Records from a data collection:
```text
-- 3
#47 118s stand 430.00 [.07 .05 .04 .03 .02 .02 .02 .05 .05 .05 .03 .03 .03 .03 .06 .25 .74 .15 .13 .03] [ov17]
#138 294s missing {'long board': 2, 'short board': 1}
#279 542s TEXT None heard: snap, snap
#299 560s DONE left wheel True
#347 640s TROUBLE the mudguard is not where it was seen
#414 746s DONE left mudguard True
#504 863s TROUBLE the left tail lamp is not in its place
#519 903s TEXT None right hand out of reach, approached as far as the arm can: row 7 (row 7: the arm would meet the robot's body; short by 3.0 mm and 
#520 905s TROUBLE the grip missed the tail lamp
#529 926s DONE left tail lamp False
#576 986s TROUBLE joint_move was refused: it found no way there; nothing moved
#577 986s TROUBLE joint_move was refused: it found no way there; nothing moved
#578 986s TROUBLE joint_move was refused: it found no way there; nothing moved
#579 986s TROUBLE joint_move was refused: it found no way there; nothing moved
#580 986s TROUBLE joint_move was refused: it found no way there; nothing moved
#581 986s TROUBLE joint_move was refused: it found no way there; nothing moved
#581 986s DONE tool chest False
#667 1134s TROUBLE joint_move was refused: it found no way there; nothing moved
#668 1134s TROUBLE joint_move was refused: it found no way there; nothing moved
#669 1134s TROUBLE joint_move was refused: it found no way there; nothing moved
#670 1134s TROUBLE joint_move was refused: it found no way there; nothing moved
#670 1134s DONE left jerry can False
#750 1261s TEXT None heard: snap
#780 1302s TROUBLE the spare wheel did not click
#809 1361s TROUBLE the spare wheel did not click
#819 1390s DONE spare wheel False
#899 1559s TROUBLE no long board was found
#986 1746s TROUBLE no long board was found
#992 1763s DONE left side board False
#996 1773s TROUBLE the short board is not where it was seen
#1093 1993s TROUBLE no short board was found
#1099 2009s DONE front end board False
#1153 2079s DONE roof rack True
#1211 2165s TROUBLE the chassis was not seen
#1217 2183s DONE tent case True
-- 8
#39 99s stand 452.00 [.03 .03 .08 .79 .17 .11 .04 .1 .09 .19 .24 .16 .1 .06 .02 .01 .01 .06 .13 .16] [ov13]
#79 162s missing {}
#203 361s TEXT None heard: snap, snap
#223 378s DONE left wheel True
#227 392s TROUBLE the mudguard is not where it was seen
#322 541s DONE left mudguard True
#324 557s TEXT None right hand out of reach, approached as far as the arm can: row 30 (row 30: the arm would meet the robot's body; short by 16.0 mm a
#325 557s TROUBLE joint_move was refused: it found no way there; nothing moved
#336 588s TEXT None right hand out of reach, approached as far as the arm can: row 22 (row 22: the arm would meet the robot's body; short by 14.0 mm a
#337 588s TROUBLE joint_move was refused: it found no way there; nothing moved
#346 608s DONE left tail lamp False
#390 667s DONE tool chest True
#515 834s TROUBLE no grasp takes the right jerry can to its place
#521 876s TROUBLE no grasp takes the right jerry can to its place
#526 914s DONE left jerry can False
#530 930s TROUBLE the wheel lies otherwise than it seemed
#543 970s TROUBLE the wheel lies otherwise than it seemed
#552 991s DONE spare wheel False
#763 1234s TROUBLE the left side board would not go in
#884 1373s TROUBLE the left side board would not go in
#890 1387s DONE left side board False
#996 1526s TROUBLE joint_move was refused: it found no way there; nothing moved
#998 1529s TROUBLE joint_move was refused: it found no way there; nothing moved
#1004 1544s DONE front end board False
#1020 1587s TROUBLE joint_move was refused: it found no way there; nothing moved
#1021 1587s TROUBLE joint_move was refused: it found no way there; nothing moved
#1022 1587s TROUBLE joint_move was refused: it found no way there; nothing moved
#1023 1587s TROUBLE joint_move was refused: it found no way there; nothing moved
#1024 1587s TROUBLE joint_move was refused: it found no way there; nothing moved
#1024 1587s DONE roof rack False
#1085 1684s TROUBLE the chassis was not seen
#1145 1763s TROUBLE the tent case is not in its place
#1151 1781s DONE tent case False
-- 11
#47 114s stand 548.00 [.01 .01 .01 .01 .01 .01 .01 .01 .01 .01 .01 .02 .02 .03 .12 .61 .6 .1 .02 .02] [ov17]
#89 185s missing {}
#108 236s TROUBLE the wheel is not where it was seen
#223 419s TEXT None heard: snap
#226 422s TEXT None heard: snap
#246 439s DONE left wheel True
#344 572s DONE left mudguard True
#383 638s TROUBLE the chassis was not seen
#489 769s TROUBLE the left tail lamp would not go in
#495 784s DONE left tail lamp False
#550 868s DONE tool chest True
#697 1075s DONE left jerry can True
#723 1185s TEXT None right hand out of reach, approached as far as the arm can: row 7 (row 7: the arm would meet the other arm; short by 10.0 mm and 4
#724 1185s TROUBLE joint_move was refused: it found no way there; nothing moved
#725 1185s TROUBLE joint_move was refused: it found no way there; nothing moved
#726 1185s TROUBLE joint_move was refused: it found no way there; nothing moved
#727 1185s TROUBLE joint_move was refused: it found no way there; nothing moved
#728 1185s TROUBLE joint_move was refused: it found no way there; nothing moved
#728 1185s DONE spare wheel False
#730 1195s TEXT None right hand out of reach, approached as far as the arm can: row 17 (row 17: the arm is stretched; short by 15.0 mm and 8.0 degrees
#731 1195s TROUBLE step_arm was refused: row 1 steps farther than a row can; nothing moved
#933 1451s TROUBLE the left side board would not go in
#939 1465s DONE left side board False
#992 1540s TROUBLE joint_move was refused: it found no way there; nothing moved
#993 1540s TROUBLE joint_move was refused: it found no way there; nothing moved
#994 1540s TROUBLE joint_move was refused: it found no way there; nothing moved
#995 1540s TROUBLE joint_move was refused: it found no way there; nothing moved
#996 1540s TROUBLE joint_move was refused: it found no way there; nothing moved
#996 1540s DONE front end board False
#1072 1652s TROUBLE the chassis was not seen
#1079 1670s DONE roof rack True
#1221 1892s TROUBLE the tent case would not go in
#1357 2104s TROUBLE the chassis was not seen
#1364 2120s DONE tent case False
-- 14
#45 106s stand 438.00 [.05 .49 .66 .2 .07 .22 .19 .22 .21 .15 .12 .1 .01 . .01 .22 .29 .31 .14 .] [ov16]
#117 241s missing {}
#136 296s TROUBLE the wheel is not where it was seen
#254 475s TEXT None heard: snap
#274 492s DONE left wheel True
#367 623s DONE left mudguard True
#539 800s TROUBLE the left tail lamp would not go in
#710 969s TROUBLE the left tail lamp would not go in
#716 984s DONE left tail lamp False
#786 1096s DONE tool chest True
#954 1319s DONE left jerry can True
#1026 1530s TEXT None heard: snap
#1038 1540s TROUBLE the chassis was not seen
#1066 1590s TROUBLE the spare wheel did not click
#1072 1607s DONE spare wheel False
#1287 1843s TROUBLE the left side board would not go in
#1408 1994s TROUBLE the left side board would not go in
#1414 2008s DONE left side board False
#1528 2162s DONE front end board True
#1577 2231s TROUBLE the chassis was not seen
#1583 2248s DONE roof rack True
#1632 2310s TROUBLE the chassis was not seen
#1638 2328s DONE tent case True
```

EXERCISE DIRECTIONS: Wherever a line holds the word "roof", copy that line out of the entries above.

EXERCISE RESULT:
#1153 2079s DONE roof rack True
#1024 1587s DONE roof rack False
#1079 1670s DONE roof rack True
#1583 2248s DONE roof rack True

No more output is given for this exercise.